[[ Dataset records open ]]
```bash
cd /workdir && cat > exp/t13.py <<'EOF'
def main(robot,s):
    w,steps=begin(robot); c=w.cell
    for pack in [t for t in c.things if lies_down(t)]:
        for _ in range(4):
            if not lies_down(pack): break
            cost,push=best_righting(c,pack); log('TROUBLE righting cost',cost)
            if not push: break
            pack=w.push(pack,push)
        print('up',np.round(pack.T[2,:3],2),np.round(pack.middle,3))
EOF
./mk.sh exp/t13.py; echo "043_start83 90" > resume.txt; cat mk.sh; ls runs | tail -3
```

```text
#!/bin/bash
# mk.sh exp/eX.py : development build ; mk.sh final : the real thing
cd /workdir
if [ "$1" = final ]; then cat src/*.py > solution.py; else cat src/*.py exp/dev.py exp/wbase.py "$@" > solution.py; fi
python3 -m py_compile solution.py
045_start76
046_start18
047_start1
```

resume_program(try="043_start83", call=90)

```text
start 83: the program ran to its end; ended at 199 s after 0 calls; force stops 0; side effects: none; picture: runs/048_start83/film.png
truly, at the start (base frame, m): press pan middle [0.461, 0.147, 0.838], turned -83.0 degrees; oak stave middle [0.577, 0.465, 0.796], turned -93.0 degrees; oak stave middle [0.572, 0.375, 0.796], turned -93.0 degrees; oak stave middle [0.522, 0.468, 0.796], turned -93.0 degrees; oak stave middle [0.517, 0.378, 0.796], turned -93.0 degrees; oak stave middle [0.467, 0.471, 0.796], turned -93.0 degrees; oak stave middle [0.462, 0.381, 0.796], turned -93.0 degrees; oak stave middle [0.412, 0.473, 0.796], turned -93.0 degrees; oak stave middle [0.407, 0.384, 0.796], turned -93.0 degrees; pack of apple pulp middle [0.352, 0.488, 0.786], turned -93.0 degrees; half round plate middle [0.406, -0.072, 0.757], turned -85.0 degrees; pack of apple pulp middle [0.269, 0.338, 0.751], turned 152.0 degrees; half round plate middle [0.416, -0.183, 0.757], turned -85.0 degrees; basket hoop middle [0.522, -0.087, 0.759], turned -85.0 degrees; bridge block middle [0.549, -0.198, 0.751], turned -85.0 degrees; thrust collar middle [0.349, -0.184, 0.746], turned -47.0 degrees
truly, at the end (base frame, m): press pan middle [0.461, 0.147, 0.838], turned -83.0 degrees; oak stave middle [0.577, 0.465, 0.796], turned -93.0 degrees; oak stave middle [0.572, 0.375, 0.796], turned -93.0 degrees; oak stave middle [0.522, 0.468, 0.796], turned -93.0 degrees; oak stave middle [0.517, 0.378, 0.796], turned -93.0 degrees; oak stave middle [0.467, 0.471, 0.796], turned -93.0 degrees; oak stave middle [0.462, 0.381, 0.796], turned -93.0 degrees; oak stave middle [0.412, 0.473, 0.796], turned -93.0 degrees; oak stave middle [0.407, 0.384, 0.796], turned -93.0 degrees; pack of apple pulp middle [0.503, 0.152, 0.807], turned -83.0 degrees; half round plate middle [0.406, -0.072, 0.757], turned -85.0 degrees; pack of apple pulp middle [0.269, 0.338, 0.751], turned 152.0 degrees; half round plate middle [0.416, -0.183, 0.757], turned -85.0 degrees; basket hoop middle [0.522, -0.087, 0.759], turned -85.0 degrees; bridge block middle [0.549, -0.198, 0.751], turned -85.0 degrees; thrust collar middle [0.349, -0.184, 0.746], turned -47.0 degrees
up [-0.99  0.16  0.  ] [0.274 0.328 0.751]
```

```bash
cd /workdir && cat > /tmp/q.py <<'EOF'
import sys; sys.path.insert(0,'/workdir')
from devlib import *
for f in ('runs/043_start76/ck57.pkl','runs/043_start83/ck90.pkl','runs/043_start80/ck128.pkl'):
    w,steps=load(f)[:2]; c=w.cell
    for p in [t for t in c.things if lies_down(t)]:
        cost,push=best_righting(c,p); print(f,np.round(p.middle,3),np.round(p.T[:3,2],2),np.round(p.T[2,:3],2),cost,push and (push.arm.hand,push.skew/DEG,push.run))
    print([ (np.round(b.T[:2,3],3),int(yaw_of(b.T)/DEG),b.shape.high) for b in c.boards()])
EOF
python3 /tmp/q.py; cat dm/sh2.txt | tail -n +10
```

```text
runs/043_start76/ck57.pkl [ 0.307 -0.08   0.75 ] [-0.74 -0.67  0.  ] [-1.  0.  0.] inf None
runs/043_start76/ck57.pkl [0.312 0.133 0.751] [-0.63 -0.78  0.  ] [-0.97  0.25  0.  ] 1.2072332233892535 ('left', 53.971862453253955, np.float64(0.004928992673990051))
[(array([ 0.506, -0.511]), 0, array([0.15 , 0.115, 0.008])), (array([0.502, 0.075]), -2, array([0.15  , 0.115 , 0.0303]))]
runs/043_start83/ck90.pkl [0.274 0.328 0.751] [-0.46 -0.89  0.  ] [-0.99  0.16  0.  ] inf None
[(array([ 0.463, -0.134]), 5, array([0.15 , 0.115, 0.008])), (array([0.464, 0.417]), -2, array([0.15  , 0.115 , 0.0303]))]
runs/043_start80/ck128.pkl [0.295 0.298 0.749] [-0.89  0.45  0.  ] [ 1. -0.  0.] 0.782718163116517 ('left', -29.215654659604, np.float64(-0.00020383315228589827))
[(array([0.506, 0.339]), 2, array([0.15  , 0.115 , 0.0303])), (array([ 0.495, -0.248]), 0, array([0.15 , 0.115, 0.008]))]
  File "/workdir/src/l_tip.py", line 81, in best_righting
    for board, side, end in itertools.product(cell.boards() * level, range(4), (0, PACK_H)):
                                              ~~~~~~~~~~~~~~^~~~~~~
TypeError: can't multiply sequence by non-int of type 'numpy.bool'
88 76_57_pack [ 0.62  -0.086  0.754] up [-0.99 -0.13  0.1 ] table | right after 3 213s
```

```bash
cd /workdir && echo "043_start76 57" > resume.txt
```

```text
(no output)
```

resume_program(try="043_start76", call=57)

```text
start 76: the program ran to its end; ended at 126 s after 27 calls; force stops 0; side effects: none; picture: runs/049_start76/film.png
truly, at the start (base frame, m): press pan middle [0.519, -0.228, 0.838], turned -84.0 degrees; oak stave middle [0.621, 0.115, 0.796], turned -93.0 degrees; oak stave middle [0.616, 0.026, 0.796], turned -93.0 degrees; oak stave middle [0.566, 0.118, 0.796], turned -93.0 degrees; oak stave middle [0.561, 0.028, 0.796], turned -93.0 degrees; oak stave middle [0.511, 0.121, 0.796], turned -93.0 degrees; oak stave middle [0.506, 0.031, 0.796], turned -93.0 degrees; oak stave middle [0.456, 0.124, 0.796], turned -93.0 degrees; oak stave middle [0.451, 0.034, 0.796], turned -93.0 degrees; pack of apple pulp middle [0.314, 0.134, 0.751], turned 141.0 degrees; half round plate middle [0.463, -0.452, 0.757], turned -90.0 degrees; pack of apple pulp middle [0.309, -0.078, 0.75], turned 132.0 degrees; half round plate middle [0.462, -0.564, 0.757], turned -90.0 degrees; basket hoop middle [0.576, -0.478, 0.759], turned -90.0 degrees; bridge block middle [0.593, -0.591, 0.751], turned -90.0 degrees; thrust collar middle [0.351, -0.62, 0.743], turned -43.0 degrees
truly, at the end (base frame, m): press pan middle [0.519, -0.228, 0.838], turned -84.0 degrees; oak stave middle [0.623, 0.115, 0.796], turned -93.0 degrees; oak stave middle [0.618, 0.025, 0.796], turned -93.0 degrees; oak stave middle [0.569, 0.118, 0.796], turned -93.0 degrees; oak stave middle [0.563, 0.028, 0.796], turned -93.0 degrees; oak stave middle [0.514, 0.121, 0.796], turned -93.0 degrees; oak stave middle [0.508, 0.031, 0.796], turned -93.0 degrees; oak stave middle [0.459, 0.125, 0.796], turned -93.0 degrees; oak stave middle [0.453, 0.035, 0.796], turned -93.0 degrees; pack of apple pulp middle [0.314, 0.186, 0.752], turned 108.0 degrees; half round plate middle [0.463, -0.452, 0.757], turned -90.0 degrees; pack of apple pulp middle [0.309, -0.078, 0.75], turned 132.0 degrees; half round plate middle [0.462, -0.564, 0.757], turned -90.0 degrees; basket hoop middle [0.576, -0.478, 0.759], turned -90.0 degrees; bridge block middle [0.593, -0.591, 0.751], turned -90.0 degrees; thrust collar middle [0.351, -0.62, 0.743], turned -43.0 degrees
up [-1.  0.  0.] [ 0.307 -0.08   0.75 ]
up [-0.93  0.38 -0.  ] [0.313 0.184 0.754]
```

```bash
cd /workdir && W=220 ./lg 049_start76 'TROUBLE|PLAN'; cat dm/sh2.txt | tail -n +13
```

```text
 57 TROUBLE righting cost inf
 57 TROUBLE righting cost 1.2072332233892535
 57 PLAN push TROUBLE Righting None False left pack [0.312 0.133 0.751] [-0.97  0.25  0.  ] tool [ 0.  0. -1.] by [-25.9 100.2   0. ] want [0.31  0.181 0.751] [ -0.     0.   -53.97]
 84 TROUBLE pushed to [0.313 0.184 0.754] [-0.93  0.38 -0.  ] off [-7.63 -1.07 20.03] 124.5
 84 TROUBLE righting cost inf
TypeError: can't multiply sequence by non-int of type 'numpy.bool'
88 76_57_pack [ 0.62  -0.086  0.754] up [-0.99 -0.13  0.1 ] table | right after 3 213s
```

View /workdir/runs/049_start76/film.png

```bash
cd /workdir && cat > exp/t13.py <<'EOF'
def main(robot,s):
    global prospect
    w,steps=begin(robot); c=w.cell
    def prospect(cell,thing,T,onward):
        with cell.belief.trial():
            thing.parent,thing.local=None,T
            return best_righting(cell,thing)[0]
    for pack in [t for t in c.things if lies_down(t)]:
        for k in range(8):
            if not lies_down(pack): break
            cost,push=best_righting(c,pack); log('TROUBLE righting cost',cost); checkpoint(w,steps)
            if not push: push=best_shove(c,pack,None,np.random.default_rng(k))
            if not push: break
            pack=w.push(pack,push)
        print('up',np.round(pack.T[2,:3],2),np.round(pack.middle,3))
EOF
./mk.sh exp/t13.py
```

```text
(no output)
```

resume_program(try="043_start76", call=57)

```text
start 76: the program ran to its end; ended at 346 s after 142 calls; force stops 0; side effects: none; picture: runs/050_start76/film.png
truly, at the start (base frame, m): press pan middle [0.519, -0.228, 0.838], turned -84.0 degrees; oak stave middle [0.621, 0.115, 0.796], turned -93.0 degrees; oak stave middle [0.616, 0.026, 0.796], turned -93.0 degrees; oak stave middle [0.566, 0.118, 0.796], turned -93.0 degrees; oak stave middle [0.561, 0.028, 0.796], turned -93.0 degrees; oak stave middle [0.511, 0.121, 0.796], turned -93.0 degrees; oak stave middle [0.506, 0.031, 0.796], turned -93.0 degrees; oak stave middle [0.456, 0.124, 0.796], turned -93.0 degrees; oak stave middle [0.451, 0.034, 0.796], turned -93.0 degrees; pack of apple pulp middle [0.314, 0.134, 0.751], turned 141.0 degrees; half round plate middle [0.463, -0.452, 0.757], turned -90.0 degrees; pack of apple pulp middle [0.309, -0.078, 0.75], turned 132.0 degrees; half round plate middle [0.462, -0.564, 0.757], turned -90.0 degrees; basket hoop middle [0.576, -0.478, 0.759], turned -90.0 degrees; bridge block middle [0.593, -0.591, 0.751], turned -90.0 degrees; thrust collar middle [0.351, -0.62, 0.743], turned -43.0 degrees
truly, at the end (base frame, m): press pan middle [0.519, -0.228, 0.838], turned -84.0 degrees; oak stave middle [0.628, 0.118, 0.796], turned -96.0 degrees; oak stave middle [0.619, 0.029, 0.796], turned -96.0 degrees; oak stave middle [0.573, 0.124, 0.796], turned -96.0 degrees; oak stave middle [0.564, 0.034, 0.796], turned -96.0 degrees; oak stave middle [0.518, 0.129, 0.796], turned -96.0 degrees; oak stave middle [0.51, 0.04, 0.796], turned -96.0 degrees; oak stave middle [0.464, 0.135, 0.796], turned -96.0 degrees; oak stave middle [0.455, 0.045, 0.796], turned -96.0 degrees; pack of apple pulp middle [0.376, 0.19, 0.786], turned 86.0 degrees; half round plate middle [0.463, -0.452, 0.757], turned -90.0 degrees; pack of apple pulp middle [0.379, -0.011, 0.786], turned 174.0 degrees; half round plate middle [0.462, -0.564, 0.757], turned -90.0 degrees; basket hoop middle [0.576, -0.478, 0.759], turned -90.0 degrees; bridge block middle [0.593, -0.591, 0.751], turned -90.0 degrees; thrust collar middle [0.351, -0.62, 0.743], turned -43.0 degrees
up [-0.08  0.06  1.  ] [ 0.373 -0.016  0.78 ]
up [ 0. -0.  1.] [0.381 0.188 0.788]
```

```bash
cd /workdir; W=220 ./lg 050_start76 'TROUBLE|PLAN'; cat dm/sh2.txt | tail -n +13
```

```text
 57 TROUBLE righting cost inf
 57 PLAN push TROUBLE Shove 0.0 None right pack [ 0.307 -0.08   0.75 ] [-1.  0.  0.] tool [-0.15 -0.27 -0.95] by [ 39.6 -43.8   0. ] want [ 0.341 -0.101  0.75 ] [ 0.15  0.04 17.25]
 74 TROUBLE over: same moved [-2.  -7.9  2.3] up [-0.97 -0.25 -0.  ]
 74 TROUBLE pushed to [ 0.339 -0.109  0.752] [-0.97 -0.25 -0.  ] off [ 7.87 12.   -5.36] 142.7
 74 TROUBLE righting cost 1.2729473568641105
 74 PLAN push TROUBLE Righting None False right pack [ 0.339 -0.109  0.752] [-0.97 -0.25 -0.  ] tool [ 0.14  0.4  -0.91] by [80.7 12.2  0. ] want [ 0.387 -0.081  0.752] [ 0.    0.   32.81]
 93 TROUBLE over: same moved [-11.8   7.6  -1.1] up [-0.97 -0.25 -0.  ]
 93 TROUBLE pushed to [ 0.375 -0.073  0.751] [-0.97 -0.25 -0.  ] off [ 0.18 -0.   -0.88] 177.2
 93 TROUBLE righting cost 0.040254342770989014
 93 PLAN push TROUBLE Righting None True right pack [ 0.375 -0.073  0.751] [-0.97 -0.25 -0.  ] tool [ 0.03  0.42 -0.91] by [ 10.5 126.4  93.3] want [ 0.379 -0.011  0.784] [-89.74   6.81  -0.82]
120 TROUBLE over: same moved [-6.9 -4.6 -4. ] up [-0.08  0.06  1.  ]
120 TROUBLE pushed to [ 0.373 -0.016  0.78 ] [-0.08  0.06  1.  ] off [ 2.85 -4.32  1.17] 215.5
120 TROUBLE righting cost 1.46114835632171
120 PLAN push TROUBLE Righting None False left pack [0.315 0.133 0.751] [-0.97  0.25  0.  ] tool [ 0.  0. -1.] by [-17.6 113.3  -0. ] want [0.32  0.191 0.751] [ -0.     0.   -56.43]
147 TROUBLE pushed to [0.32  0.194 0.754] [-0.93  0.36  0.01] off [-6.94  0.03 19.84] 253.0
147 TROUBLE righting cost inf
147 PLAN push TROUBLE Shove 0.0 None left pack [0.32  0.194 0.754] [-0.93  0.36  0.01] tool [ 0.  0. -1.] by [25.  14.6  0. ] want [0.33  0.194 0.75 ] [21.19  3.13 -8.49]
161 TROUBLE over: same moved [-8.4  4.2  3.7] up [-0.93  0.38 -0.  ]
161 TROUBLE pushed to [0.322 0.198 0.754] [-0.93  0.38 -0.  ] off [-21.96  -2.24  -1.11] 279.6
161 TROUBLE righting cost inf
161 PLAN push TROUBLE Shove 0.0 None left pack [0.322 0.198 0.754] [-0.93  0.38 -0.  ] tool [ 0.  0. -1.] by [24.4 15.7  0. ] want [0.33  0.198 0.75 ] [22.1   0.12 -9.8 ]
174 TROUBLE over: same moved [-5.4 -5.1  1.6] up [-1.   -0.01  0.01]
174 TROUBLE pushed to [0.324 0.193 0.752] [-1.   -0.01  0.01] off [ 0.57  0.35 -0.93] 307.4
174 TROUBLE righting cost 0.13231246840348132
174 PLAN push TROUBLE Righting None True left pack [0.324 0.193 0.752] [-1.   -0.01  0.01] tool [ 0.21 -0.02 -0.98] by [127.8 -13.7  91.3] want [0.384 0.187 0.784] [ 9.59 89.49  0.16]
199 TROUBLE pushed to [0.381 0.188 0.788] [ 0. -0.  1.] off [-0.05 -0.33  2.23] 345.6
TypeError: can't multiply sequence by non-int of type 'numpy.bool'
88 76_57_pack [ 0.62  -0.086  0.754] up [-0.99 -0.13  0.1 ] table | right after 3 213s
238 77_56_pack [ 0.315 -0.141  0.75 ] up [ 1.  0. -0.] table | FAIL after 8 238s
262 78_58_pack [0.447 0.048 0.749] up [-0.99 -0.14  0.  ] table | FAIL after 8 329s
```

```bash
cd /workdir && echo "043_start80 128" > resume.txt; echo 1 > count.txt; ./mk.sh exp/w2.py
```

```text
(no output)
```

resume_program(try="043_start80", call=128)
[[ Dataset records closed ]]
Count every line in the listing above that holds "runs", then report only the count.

10